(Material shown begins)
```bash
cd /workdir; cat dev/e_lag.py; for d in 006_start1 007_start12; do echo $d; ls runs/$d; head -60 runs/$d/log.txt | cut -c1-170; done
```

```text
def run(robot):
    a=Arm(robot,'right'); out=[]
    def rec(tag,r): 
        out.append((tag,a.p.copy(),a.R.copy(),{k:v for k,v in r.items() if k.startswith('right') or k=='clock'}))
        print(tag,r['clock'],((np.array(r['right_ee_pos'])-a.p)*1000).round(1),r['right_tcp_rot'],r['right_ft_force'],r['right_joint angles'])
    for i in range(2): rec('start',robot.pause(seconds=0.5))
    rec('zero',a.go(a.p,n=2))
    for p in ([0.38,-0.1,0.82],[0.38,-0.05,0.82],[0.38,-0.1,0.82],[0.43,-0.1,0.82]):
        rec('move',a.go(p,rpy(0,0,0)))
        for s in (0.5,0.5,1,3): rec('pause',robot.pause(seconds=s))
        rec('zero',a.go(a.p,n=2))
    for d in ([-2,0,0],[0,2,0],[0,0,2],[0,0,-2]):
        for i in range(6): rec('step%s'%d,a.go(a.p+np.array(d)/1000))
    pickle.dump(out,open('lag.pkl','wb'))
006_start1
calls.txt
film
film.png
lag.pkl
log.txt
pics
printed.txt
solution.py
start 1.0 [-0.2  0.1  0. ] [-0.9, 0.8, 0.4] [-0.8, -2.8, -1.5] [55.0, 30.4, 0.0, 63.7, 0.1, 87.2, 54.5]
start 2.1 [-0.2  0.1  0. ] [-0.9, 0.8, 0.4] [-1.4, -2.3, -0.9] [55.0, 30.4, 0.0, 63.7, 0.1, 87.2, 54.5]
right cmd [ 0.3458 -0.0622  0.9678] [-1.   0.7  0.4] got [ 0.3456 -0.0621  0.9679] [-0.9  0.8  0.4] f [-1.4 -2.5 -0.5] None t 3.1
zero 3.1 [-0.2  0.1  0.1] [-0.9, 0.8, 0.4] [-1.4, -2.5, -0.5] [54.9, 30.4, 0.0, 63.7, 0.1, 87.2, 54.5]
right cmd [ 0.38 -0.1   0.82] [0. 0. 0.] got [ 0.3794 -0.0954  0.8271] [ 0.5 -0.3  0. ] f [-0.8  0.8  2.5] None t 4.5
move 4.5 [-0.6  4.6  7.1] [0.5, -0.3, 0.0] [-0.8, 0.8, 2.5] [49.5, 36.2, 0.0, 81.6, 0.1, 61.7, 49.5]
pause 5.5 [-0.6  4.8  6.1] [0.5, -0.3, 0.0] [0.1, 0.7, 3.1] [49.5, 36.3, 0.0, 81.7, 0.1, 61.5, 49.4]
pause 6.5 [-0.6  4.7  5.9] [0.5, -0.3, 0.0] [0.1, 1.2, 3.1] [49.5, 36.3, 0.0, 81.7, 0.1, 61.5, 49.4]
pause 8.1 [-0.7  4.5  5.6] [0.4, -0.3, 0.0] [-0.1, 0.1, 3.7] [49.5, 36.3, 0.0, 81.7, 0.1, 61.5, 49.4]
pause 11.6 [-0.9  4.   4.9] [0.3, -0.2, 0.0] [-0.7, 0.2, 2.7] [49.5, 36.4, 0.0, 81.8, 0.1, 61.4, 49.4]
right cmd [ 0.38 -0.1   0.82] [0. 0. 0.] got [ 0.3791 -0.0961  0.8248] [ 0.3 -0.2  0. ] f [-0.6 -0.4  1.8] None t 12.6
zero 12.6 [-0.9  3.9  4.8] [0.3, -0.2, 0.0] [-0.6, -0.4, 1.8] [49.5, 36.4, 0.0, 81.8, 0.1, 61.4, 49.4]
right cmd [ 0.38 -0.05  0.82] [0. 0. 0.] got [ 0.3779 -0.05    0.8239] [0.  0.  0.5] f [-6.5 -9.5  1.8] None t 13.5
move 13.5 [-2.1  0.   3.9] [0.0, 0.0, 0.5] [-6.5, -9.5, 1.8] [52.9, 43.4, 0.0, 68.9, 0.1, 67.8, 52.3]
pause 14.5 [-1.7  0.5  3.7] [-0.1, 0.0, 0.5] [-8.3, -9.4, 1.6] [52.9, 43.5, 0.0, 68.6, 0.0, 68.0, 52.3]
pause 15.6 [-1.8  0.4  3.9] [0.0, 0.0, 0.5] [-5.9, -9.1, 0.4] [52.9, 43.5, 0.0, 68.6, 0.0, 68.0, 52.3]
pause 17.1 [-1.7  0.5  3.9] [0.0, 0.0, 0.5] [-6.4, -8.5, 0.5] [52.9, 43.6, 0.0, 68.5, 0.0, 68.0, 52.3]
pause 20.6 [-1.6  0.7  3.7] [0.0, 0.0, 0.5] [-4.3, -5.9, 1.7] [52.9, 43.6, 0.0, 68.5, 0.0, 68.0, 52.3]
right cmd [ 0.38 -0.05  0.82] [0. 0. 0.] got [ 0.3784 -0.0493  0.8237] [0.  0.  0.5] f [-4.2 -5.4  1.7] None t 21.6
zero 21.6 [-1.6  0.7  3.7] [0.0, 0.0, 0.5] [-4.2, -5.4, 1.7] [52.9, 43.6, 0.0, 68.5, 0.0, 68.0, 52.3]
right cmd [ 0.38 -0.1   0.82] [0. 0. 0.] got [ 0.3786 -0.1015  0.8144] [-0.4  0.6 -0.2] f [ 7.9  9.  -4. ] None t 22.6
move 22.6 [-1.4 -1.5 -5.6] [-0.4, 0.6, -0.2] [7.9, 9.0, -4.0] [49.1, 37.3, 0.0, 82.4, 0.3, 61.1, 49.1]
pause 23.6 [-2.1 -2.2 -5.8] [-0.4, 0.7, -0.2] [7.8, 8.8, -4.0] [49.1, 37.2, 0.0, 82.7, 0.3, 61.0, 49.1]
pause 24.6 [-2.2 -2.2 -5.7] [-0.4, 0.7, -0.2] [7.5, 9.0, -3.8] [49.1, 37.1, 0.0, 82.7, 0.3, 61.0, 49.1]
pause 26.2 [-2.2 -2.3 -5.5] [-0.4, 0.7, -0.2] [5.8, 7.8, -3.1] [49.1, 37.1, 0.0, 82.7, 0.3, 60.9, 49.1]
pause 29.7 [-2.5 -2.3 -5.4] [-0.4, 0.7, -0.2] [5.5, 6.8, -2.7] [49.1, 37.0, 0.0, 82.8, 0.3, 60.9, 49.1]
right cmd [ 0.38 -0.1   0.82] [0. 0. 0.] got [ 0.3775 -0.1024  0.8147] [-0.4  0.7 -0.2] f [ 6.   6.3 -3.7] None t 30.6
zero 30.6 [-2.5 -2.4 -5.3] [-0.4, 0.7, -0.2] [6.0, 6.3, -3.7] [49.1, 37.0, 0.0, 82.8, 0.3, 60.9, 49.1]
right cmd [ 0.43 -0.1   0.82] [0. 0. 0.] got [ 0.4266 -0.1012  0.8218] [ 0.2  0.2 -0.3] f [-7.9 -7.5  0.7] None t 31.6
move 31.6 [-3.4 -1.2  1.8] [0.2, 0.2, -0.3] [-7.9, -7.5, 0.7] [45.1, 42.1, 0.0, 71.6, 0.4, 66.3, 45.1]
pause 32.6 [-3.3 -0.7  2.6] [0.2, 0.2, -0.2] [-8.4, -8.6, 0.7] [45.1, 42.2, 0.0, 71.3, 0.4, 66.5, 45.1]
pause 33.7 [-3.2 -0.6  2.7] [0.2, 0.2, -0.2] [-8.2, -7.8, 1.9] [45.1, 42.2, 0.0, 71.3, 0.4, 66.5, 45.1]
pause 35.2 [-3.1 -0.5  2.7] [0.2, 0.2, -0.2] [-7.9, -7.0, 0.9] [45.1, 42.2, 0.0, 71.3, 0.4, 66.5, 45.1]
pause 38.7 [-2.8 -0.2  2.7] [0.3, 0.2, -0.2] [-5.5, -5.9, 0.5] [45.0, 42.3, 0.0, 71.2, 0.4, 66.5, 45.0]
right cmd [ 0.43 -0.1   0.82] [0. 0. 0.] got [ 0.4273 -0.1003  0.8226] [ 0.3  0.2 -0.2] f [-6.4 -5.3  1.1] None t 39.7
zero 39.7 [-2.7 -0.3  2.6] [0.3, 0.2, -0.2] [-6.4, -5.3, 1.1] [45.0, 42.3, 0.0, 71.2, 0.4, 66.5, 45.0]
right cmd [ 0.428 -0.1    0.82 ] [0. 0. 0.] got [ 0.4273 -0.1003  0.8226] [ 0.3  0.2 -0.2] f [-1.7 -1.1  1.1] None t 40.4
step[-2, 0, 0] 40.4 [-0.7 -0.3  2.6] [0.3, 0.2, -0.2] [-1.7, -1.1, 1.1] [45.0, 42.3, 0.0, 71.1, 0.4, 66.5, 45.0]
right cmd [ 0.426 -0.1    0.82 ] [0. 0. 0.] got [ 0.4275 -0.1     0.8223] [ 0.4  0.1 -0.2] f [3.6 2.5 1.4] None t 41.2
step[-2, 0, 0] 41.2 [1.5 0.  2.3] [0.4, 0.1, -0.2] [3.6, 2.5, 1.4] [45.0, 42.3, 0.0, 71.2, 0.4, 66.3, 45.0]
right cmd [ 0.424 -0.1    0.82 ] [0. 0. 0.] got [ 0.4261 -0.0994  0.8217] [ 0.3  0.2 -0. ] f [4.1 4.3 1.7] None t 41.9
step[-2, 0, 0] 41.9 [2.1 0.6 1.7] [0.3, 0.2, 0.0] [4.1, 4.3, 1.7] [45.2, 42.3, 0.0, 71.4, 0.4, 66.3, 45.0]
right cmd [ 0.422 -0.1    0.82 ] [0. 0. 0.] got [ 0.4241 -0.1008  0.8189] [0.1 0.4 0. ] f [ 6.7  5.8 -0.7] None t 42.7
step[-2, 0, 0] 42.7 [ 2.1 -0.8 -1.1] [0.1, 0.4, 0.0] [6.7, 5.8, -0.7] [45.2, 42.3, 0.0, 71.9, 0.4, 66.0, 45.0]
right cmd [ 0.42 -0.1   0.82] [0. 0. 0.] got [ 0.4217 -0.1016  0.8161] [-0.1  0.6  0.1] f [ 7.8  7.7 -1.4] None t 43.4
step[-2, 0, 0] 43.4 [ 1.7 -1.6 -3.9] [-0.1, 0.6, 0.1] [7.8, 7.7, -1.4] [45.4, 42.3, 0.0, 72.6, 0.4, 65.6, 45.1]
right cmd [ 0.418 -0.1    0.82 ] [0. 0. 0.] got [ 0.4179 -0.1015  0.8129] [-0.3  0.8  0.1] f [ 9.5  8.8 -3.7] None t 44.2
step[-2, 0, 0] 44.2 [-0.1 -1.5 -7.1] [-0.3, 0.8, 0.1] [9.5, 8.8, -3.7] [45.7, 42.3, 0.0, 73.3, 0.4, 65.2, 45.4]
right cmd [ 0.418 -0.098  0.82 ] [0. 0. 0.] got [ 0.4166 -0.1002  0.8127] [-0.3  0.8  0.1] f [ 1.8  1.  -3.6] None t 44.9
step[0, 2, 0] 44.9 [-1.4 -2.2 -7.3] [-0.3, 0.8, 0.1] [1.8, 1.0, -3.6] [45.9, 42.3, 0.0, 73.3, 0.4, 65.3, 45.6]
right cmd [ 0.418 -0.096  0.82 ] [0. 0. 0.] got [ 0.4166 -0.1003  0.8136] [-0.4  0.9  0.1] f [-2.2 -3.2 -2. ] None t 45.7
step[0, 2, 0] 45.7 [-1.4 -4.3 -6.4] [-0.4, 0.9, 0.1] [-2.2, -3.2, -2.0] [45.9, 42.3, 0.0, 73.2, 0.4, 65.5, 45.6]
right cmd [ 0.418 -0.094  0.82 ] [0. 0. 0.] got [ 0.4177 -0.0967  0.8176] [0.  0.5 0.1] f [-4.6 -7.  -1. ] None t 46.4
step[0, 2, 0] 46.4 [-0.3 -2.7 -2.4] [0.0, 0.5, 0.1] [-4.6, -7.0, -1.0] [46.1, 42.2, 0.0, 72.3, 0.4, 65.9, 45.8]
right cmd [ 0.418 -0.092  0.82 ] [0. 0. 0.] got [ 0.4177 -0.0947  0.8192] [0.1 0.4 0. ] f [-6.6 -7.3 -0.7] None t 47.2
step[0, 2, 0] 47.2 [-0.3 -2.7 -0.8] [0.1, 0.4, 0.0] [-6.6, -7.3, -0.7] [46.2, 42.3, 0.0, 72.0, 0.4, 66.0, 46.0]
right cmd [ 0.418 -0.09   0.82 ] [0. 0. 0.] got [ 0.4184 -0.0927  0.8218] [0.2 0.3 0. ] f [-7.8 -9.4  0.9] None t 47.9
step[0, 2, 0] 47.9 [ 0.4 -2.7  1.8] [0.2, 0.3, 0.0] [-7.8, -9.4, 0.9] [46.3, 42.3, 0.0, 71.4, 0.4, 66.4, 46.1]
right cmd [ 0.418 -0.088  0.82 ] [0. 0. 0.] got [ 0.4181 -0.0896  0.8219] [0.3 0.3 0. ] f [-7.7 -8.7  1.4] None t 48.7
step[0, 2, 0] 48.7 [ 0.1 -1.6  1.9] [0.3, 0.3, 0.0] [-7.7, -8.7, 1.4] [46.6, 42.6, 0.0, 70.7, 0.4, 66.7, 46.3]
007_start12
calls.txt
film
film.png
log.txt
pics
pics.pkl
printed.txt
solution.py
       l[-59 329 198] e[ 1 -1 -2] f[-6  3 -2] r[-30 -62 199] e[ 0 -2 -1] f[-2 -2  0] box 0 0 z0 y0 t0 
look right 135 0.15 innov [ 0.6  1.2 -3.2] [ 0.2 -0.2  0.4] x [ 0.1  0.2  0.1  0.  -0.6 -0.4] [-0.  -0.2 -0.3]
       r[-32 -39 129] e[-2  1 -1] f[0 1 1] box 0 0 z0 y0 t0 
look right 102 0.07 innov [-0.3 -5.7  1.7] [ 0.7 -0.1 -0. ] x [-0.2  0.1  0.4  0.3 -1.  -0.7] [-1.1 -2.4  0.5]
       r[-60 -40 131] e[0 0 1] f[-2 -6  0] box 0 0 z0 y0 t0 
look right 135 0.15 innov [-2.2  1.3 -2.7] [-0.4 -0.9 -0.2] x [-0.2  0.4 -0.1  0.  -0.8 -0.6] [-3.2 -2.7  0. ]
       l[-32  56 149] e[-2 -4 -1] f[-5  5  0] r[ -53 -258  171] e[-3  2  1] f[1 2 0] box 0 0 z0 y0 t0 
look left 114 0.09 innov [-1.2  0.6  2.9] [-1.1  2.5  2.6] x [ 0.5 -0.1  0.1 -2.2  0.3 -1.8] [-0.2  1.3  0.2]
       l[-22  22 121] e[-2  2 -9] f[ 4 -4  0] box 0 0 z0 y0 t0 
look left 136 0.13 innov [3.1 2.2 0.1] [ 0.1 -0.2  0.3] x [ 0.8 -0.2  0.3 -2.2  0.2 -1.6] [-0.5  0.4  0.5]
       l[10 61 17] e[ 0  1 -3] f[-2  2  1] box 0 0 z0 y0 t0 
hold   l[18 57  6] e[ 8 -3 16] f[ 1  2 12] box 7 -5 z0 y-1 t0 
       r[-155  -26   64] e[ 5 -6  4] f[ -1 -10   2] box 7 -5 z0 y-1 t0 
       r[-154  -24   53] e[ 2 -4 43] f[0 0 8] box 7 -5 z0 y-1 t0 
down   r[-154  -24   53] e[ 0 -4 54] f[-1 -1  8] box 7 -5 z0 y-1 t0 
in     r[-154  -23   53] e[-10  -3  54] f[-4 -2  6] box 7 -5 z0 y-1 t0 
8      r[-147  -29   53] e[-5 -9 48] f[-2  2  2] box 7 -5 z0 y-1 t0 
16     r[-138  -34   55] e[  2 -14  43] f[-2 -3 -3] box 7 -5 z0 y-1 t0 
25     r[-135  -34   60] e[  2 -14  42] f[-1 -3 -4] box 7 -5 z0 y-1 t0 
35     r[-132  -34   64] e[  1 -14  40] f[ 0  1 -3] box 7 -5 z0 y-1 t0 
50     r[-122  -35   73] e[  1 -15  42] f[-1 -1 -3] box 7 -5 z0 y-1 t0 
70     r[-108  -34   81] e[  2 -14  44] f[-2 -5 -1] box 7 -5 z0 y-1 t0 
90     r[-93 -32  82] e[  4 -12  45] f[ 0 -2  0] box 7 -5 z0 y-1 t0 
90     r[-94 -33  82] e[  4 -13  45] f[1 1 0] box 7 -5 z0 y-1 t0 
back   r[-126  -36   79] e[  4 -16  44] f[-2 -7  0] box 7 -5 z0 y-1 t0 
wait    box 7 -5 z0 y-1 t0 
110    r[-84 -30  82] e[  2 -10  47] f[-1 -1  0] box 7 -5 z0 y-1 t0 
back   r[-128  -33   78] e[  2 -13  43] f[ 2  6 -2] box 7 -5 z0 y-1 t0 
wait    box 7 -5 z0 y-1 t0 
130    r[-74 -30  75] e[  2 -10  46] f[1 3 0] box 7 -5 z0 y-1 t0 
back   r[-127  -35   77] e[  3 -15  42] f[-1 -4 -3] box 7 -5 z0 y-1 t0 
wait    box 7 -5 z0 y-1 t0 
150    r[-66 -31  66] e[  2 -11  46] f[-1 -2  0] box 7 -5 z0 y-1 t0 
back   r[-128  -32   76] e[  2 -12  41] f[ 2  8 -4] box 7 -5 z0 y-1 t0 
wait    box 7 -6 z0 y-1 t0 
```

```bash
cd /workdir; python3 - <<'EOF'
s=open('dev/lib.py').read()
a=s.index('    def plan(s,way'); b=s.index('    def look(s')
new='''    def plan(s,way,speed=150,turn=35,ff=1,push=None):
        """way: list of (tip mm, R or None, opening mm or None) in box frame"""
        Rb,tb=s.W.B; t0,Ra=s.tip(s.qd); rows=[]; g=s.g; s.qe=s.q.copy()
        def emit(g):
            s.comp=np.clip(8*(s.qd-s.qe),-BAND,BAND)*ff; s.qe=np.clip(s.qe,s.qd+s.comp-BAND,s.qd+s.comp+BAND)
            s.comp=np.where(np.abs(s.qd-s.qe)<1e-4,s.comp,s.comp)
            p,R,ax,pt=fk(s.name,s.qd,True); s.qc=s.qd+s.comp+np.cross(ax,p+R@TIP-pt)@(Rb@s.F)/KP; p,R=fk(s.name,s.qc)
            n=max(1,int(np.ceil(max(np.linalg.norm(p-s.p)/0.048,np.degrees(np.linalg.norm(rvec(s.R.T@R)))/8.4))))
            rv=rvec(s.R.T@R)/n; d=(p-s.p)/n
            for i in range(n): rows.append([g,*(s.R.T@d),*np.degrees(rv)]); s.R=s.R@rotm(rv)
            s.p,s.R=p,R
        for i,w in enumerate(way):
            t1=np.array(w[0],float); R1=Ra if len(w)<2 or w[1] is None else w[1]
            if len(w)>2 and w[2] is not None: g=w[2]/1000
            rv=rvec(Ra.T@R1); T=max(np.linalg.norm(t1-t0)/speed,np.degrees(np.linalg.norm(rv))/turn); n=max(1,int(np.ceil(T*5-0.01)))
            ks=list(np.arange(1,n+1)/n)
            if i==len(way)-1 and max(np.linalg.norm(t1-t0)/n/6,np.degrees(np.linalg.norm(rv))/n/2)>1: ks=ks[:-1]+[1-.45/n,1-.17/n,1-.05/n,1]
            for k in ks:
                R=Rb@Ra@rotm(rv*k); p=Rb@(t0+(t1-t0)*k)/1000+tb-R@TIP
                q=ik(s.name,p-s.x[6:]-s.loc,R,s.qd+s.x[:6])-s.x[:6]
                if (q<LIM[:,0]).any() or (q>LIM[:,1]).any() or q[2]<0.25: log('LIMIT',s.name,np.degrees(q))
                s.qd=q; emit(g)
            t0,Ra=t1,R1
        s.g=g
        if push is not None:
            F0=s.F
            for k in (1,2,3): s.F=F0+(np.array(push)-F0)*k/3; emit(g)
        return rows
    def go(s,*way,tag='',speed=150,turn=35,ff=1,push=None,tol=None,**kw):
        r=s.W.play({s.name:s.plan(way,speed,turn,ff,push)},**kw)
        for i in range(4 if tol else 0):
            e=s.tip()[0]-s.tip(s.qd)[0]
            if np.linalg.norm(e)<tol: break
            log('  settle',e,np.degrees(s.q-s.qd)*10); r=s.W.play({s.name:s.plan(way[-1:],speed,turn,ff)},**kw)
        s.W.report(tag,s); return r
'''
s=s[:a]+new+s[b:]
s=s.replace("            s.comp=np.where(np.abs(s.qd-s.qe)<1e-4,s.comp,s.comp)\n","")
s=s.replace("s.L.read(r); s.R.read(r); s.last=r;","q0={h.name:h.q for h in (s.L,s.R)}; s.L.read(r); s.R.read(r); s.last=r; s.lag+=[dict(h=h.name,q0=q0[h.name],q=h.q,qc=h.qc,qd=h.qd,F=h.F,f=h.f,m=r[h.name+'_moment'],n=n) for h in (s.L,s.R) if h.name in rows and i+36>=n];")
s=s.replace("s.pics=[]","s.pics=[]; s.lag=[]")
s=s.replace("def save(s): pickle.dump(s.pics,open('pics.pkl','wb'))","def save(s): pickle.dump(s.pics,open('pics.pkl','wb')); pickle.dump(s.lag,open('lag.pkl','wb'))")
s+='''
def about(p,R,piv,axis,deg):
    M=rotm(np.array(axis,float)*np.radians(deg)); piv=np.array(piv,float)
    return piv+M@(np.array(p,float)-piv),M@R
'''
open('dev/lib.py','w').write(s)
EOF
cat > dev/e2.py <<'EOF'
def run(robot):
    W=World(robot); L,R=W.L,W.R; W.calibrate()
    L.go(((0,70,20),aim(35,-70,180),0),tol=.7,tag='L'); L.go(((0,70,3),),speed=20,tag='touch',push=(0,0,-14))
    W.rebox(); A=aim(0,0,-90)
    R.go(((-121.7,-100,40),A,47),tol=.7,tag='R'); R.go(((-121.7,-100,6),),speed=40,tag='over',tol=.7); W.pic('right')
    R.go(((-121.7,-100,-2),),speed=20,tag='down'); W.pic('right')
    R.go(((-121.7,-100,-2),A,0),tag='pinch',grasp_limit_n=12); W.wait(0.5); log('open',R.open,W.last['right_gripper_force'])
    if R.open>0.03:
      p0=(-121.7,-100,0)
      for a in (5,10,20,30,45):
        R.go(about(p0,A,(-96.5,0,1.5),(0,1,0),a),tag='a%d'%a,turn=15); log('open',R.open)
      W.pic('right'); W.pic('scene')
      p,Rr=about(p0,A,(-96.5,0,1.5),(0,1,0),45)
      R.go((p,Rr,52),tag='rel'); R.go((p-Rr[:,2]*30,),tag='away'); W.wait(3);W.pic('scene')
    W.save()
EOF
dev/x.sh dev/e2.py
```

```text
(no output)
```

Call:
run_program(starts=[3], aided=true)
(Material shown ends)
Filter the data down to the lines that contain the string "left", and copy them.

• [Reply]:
look left 114 0.09 innov [-1.2  0.6  2.9] [-1.1  2.5  2.6] x [ 0.5 -0.1  0.1 -2.2  0.3 -1.8] [-0.2  1.3  0.2]
look left 136 0.13 innov [3.1 2.2 0.1] [ 0.1 -0.2  0.3] x [ 0.8 -0.2  0.3 -2.2  0.2 -1.6] [-0.5  0.4  0.5]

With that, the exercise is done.